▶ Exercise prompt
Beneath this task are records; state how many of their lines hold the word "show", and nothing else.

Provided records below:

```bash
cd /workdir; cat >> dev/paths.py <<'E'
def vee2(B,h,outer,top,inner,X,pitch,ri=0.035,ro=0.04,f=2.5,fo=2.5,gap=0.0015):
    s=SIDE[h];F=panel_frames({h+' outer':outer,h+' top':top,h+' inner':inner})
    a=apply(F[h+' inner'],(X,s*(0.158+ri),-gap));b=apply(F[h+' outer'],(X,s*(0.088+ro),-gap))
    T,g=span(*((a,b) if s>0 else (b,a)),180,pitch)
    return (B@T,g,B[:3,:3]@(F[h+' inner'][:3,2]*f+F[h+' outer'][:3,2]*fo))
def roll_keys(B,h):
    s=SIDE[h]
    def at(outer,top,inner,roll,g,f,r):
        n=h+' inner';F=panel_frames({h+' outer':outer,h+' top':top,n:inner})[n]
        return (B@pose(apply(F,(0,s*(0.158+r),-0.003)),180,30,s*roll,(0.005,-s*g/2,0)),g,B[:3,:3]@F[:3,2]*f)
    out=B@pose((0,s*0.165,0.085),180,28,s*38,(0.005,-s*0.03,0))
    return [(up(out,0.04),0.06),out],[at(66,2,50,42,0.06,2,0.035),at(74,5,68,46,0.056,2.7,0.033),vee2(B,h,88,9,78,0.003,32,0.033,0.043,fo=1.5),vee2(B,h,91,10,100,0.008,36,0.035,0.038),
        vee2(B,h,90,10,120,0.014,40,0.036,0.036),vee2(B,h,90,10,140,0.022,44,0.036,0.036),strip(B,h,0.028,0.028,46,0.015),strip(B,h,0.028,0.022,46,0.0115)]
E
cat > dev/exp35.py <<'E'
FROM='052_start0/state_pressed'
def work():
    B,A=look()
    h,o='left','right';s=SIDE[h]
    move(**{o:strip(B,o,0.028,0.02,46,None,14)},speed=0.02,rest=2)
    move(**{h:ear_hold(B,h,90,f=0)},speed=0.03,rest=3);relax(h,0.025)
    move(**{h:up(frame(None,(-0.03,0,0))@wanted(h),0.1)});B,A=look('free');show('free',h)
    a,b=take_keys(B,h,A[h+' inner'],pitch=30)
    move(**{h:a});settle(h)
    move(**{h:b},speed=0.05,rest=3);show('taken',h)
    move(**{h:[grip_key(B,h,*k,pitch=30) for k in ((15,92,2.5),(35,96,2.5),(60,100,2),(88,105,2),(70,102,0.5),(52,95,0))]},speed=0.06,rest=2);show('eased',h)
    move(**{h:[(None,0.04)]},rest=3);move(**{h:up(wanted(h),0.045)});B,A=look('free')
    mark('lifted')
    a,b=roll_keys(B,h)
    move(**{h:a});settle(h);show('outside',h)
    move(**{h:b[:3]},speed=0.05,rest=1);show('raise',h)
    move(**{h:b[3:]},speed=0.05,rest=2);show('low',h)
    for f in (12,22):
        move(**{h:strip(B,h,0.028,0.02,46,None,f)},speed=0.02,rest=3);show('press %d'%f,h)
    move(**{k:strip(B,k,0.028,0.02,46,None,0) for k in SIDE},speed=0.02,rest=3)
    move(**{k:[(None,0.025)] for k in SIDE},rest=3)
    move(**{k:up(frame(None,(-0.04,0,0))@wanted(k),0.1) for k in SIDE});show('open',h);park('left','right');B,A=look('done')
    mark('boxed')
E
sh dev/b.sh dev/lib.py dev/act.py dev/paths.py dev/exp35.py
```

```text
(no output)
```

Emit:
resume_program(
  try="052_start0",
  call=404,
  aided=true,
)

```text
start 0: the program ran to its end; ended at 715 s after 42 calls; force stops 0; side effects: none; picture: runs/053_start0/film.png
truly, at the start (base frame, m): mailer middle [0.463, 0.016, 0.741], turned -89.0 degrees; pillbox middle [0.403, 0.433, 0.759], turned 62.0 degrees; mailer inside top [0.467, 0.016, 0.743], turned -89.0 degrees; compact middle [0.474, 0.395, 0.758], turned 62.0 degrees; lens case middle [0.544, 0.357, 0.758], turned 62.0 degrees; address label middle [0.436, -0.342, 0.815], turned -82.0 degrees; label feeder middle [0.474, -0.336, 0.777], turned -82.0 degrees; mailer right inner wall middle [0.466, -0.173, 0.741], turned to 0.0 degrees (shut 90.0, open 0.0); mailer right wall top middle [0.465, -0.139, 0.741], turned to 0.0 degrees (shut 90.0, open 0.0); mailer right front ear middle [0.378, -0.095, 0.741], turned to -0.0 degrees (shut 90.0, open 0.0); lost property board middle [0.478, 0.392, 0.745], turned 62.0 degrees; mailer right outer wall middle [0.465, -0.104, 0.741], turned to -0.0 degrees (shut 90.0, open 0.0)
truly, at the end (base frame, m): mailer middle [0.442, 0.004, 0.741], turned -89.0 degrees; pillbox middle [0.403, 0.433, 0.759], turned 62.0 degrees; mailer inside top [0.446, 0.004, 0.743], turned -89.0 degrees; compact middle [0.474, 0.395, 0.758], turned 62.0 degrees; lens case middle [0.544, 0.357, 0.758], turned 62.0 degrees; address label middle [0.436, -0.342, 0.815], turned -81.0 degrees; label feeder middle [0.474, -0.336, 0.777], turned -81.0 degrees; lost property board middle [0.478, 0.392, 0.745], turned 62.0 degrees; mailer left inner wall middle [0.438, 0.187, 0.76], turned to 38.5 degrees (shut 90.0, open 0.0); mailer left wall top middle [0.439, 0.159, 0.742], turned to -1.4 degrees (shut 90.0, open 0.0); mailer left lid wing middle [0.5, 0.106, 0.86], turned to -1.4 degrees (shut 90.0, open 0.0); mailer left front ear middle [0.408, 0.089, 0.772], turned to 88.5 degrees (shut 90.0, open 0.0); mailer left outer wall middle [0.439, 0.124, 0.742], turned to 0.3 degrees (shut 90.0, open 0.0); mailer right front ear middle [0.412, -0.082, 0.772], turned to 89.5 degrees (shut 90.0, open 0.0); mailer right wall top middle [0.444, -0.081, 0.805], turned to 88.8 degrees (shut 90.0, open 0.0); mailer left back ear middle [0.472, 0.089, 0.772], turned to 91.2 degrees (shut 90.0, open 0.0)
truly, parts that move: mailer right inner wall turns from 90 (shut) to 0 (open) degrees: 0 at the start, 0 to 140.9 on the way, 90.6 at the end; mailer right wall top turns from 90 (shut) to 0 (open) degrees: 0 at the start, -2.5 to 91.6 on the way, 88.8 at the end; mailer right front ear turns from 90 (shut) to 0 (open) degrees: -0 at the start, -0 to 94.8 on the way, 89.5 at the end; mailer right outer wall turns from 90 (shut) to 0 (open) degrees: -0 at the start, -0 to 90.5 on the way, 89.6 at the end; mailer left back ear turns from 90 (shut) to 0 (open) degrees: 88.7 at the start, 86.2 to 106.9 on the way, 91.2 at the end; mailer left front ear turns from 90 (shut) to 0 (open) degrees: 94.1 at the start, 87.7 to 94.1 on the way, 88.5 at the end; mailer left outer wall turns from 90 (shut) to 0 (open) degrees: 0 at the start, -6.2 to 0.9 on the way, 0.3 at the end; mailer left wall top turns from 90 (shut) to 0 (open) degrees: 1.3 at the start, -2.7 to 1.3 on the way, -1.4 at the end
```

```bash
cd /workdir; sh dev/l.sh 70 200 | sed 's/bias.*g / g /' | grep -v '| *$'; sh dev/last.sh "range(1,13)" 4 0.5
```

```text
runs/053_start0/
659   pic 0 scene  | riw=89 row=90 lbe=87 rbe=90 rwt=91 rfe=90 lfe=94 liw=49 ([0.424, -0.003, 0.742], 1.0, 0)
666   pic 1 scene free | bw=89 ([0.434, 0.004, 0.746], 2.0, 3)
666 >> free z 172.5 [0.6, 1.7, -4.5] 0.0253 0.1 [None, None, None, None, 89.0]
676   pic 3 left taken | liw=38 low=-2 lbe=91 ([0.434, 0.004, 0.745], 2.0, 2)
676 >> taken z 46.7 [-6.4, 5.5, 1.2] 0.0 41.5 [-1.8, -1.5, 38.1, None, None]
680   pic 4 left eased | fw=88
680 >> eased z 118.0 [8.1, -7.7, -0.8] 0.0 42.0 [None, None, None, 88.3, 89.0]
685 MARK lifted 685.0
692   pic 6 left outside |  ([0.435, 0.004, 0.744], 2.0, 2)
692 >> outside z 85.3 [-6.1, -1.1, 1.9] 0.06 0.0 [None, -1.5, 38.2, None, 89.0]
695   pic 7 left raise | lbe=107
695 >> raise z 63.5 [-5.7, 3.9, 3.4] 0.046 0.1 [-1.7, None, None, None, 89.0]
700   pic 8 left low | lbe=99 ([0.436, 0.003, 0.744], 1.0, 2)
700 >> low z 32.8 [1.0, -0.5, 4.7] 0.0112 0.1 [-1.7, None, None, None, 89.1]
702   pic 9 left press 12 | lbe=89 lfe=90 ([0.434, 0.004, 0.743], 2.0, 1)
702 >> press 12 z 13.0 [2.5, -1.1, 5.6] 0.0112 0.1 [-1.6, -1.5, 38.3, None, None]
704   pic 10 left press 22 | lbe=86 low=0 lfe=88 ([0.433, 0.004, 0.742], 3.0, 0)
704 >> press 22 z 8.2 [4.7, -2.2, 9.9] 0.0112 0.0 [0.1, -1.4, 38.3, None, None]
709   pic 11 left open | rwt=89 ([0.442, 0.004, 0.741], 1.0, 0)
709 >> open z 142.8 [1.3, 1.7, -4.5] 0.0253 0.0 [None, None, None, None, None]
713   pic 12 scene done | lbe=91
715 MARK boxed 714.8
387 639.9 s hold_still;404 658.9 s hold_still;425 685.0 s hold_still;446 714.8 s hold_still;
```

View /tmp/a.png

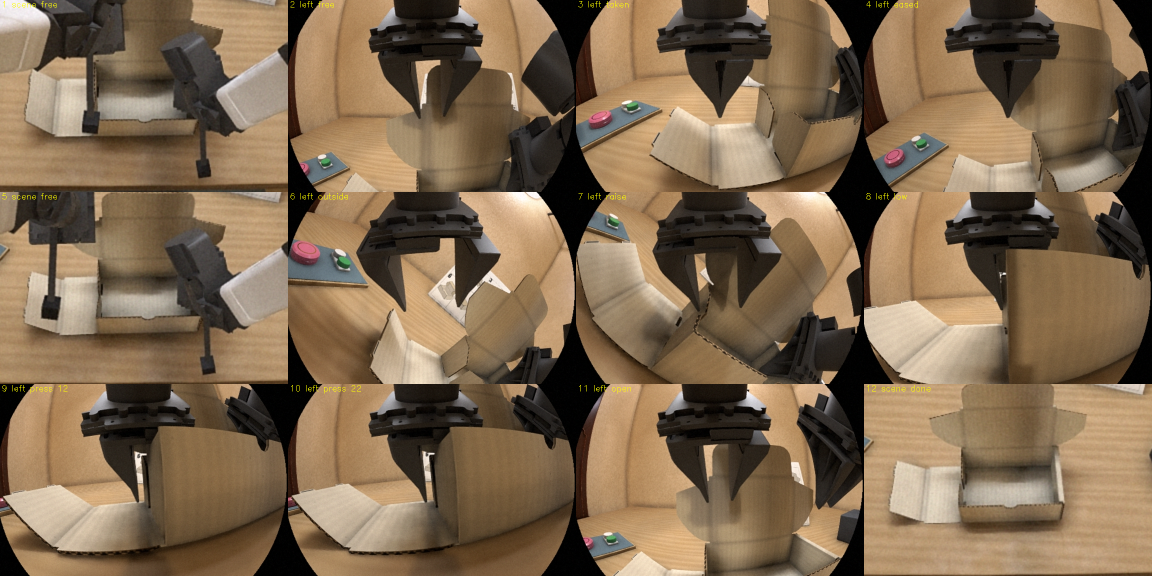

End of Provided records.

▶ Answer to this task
8